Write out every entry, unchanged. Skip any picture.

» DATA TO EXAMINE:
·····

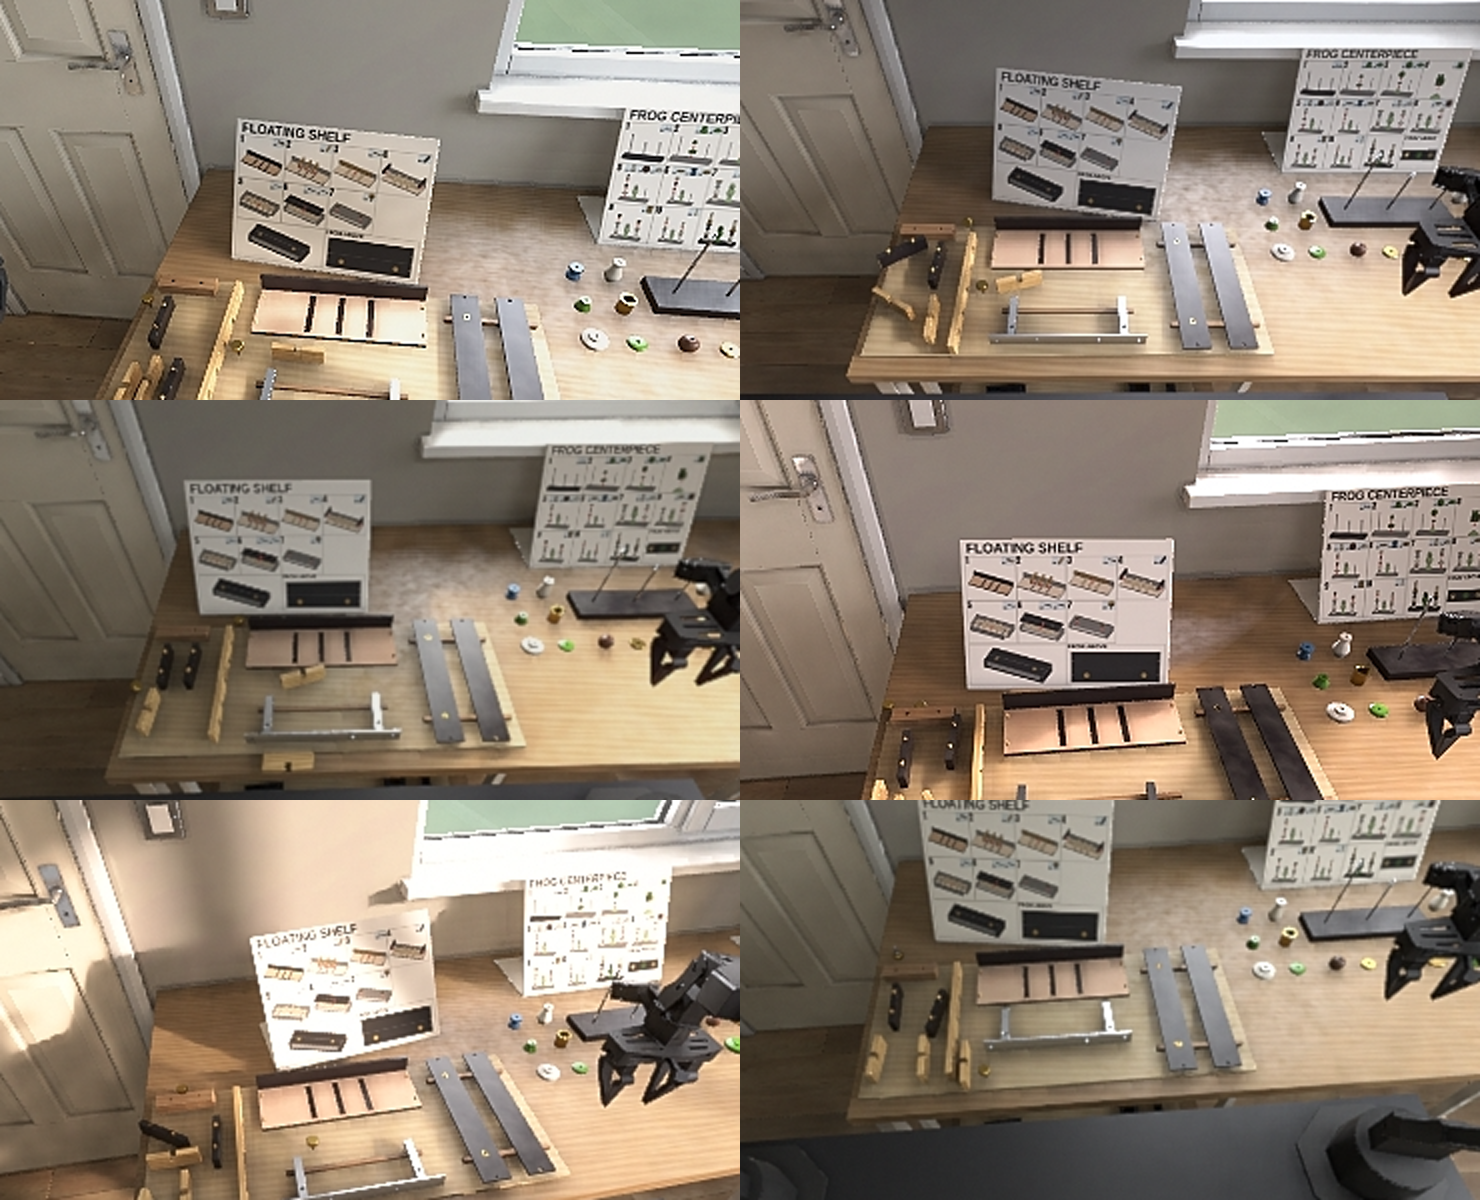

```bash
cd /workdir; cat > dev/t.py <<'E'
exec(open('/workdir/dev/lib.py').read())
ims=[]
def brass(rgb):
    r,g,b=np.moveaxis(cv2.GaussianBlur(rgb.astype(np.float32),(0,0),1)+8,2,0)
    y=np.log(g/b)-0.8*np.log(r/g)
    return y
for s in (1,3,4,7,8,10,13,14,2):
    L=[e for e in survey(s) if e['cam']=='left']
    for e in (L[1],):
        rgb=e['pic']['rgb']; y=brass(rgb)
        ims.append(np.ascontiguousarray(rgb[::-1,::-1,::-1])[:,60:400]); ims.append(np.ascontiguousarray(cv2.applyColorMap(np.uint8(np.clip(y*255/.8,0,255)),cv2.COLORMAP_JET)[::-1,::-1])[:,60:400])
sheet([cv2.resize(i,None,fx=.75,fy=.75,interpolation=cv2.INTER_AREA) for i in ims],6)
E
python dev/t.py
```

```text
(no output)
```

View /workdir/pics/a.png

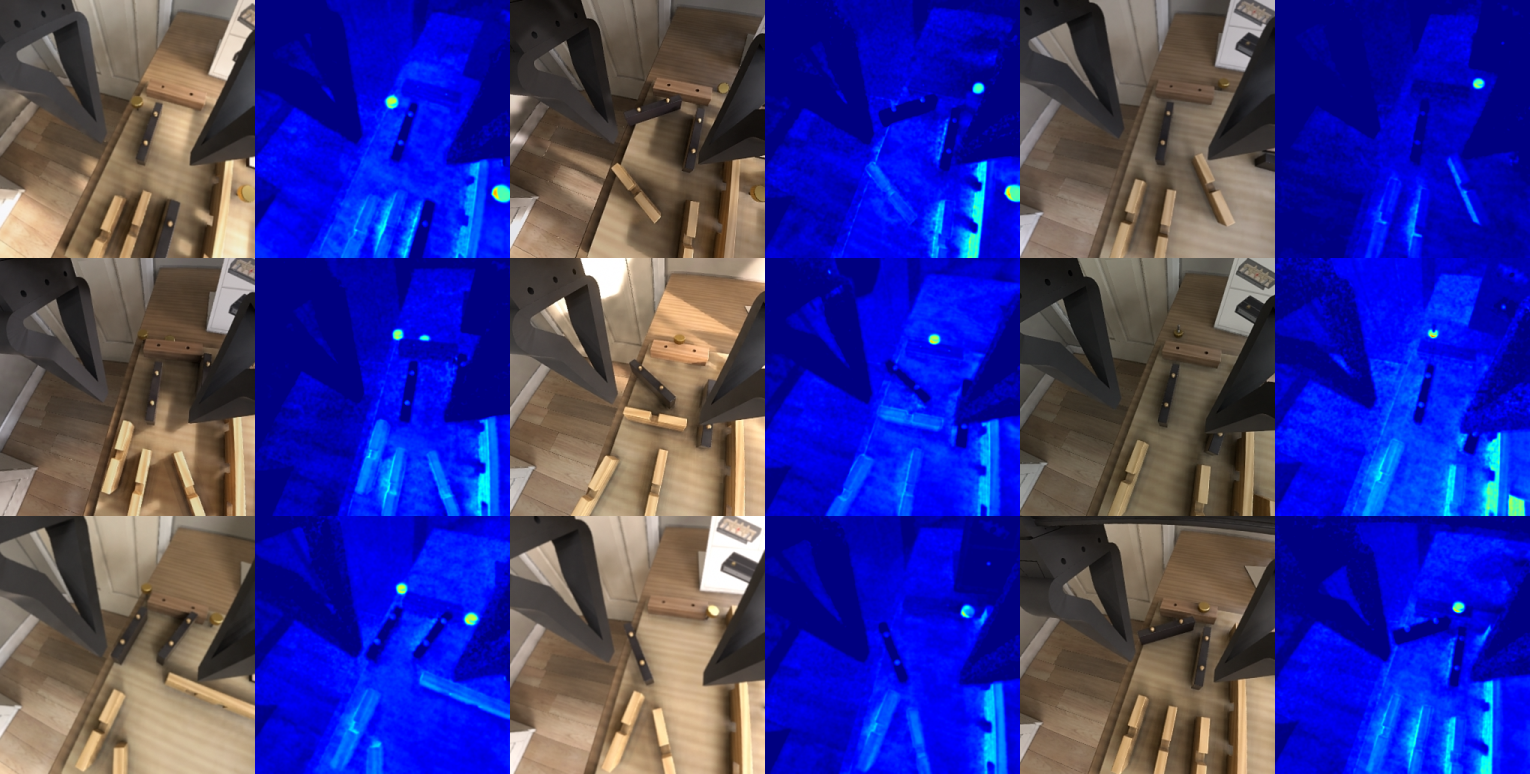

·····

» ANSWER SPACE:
```bash
cd /workdir; cat > dev/t.py <<'E'
exec(open('/workdir/dev/lib.py').read())
ims=[]
def brass(rgb):
    r,g,b=np.moveaxis(cv2.GaussianBlur(rgb.astype(np.float32),(0,0),1)+8,2,0)
    y=np.log(g/b)-0.8*np.log(r/g)
    return y
for s in (1,3,4,7,8,10,13,14,2):
    L=[e for e in survey(s) if e['cam']=='left']
    for e in (L[1],):
        rgb=e['pic']['rgb']; y=brass(rgb)
        ims.append(np.ascontiguousarray(rgb[::-1,::-1,::-1])[:,60:400]); ims.append(np.ascontiguousarray(cv2.applyColorMap(np.uint8(np.clip(y*255/.8,0,255)),cv2.COLORMAP_JET)[::-1,::-1])[:,60:400])
sheet([cv2.resize(i,None,fx=.75,fy=.75,interpolation=cv2.INTER_AREA) for i in ims],6)
E
python dev/t.py
```

```text
(no output)
```

View /workdir/pics/a.png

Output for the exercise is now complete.